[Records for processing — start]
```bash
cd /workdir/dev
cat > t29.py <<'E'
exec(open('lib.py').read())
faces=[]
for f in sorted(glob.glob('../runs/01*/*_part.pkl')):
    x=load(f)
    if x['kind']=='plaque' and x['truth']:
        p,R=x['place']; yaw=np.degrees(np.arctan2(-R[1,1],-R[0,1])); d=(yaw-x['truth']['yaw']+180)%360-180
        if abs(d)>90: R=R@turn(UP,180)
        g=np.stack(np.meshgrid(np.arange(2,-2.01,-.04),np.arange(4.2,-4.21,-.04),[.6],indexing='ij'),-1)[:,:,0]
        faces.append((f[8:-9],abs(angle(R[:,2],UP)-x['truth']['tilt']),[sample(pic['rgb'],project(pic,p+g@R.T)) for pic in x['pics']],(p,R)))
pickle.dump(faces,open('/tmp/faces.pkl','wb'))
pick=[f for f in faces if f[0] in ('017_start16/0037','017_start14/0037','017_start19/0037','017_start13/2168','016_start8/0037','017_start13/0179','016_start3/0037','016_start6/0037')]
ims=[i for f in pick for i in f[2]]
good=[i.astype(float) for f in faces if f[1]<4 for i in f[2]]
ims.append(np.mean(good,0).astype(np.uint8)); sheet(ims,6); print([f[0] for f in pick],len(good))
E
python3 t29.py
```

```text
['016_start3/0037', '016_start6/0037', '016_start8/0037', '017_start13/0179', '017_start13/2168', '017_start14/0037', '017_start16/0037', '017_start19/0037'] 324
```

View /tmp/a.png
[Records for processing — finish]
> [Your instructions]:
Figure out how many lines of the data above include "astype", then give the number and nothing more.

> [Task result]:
2